Step 3: Identify Patterns

  1. Normalize themes: Group items that describe the same issue using semantic similarity

    • Examples: "deployment takes too long" + "slow deploys" + "release process slow" → one theme: "slow release / deployment"
    • Aim for 5–12 distinct themes across all files; merge closely related items
  2. Count theme frequency: For each theme, record which sprint files it appears in

    • Threshold for "recurring": appears in ≥2 sprint files
  3. Calculate trend for each recurring theme:

    • ↑ growing
      — appears in 2+ consecutive recent sprints and not in early sprints
    • ↓ resolving
      — appeared in early sprints but not in the 2 most recent
    • → stable
      — appears consistently or non-consecutively without clear trend
  4. Identify unresolved action items:

    • For each item in
      actions
      bucket of sprint N: check if the same or similar issue appears in
      went-wrong
      of sprint N+1 or later
    • If yes → mark as unresolved; record which sprint it was raised and which sprint it reappeared
  5. Identify positive patterns:

    • Themes appearing in
      went-well
      across ≥2 sprints → stable positive pattern
    • Record frequency
  6. Apply focus filter if provided: keep only themes matching the focus area keyword

Edge Cases:

  • File with 50+ items: process all items, but group into max 10 themes plus an "Other" bucket for less frequent items
  • Only 2 files (minimum set): process normally; add note in report: "Analysis based on 2 sprints — patterns are preliminary"
  • Mixed languages (EN + RU files): detect per-file, normalize to report language (majority-language file wins)
  • Multiple retro formats in one set: normalize to went-well/went-wrong/actions before pattern matching

Step 4: Generate Report

  1. Use the output template structure (see Output Format below)
  2. Fill three blocks:
    • Recurring Pains: themes from
      went-wrong
      with frequency ≥2, sorted by frequency descending
    • Unresolved Action Items: actions raised in one sprint that reappeared in a later sprint
    • Stable Positive Patterns: themes from
      went-well
      with frequency ≥2
  3. If a block has no entries: write "None identified in this set of sprints"
  4. Add metadata header: list sprint files analyzed, total item count processed, generation date

Step 5: Save Output

  1. Write file as
    retro-patterns-YYYY-MM-DD.md
    (today's date)
  2. Save to the folder where the retro files are located, or to the working directory if mixed paths were provided
  3. Confirm: "Report saved as retro-patterns-[date].md — [N] themes identified across [N] sprints."

Output Format

# Retro Pattern Analysis
**Sprints analyzed:** [list of file names / date range]
**Total items processed:** [N] across [N] files
**Generated:** YYYY-MM-DD

---

## 🔴 Recurring Pains (went-wrong, ≥2 sprints)

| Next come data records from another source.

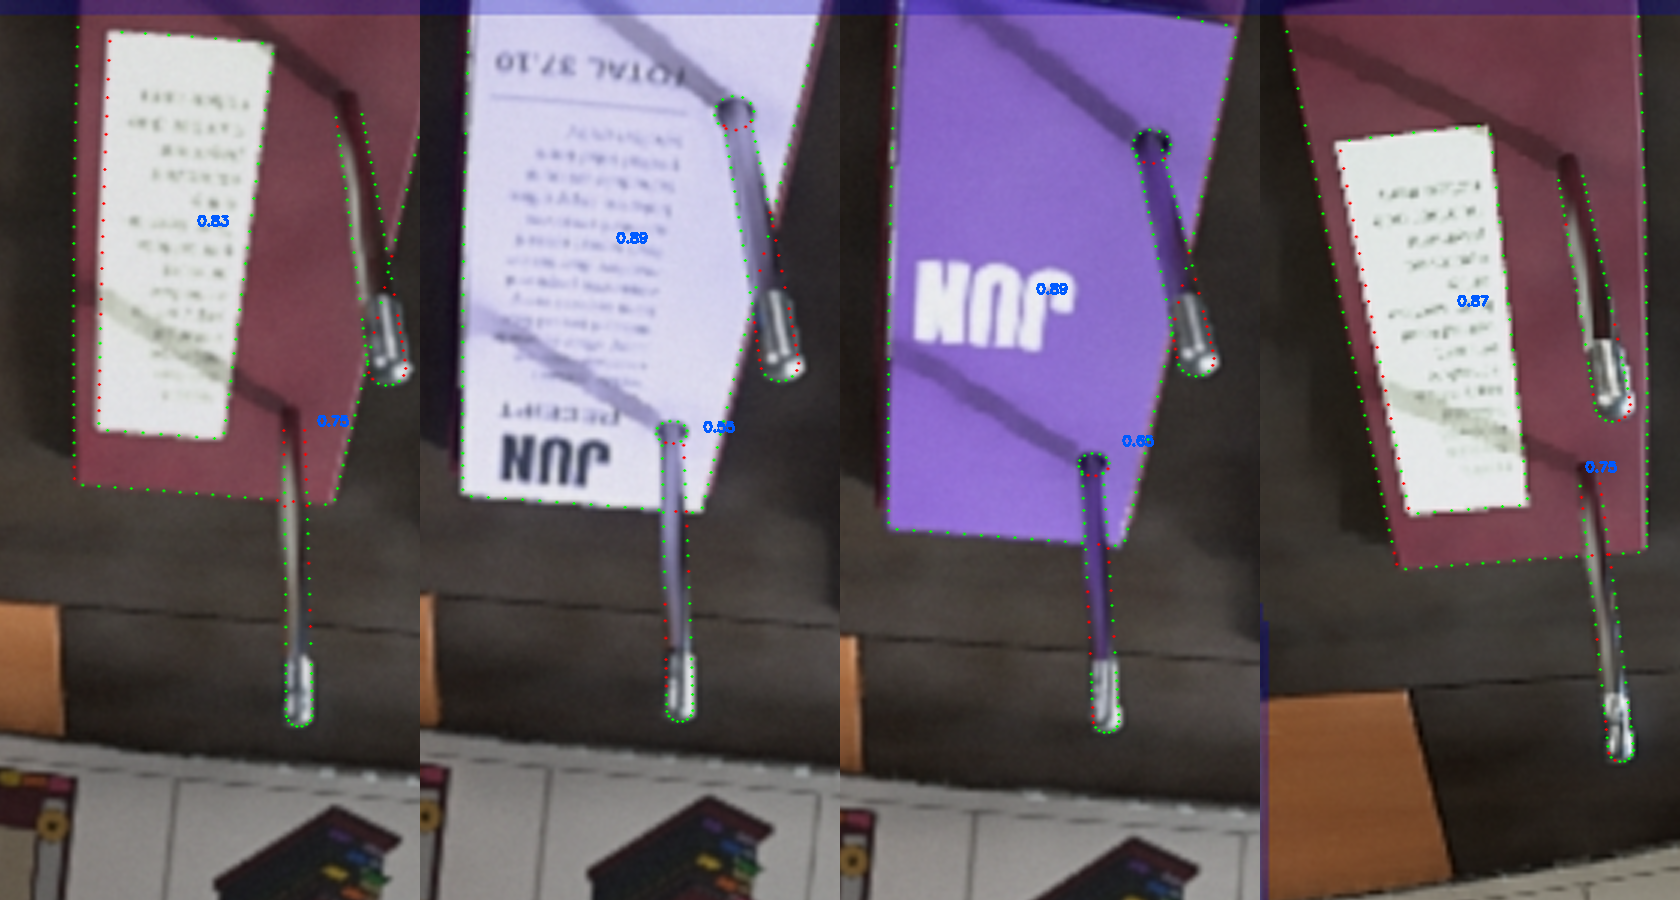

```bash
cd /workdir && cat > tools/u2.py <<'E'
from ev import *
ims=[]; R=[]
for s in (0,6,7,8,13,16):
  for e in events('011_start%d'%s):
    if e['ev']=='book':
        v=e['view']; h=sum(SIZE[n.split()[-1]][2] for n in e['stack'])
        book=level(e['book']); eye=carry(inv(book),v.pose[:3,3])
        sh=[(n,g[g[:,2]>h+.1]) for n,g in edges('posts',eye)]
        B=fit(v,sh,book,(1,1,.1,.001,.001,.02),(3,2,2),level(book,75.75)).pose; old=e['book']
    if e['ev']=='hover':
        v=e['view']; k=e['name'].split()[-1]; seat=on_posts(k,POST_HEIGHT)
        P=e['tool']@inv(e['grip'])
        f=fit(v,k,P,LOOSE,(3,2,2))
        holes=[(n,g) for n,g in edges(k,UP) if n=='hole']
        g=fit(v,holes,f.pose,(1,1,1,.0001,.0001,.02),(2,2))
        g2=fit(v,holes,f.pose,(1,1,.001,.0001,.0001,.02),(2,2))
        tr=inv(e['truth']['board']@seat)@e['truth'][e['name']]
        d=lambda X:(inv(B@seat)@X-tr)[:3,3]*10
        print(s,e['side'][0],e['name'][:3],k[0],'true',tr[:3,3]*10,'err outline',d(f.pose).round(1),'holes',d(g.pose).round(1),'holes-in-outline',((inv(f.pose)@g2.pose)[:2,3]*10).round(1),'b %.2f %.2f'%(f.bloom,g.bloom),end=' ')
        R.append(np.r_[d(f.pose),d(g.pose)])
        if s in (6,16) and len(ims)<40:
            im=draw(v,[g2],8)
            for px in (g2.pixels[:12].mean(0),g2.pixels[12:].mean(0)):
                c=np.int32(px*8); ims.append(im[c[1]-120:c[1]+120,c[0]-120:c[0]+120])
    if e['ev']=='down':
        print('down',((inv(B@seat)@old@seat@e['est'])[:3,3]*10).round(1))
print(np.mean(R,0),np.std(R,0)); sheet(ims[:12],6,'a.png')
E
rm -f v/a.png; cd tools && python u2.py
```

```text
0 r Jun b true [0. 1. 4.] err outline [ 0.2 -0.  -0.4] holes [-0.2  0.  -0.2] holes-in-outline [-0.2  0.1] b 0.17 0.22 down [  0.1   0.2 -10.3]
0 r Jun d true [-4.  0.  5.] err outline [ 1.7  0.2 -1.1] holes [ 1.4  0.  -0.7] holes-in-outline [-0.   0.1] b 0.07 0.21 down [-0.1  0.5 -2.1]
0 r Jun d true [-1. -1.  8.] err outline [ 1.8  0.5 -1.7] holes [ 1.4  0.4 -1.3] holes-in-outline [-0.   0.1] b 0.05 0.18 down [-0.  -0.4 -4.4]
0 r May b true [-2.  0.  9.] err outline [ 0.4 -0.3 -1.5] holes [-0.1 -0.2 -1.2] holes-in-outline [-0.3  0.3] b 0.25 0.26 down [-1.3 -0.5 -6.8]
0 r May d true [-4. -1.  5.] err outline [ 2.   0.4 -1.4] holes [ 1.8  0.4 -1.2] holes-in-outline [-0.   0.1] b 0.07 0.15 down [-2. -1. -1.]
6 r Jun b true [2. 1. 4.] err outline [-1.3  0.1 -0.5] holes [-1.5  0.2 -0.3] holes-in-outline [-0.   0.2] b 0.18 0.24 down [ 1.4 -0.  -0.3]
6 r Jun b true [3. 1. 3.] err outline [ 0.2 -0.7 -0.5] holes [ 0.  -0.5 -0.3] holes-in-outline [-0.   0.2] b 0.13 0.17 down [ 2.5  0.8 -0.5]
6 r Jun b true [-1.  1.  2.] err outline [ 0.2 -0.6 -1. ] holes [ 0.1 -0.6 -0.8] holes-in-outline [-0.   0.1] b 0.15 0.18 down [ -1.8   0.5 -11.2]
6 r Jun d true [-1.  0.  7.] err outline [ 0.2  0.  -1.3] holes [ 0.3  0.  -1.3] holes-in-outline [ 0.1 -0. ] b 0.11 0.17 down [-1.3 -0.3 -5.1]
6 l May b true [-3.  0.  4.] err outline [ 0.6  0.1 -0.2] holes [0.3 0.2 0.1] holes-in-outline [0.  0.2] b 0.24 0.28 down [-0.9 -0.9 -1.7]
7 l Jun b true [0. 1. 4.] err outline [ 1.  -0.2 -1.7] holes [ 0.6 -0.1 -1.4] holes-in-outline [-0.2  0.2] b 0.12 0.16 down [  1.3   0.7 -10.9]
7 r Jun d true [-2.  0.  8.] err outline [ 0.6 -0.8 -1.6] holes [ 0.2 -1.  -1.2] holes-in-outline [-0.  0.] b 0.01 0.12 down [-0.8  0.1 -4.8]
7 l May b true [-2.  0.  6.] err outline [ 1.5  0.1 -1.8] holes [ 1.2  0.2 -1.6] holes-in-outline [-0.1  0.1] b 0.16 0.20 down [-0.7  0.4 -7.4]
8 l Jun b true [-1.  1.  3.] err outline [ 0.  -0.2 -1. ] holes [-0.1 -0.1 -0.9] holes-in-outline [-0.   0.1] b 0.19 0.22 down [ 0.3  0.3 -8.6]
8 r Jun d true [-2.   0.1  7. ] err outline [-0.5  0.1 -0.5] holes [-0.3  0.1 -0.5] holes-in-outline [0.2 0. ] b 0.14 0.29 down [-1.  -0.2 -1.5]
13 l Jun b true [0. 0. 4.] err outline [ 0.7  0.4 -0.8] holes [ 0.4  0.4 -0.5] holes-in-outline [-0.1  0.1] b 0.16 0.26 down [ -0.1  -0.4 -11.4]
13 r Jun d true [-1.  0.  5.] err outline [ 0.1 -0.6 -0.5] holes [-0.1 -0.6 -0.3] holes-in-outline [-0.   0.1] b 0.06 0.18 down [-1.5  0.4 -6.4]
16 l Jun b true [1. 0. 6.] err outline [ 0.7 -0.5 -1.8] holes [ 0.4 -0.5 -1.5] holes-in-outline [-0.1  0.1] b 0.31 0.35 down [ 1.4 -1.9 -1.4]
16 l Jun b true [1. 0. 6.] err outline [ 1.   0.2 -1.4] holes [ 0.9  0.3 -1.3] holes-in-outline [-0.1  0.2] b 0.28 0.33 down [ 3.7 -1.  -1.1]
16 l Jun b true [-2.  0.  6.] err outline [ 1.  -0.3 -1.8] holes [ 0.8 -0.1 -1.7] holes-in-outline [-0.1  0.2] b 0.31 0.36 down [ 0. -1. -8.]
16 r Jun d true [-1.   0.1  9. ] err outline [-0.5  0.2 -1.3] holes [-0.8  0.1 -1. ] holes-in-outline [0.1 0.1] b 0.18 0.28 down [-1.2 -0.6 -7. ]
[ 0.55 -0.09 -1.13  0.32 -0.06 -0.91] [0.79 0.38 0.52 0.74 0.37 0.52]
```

| Theme | Sprints | Frequency | Trend |
|-------|---------|-----------|-------|
| [theme 1] | S1, S2, S4 | 3/4 | ↑ growing |
| [theme 2] | S2, S3 | 2/4 | → stable |

## 🔁 Unresolved Action Items

| Action Item | Raised in | Reappeared in | Status |
|-------------|-----------|---------------|--------|
| [action 1] | S2 | S3, S4 | unresolved |

## ✅ Stable Positive Patterns (went-well, ≥2 sprints)

| Theme | Sprints | Frequency |
|-------|---------|-----------|
| [theme] | S1, S3, S4 | 3/4 |

---
*Generated by retro-pattern-analyzer · [date]*

Field rules:

  • Theme names: concise, 3–7 words, plain language
  • Frequency format:
    N/total
    (e.g., 3/5 means appeared in 3 of 5 sprints)
  • Trend: one of
    ↑ growing
    ,
    ↓ resolving
    ,
    → stable
  • Sprint identifiers: use filename or inferred date label

Negative Cases

  • Only 1 file provided → stop, ask for a second file. Do not produce partial report.
  • File does not contain any recognizable retrospective content (no went-well/went-wrong/actions signals at all) → skip file, warn user, continue with remaining files.
  • All provided files are unreadable or non-existent → stop. Report each missing path.
  • Folder path does not exist → stop. Report the path and ask user to verify.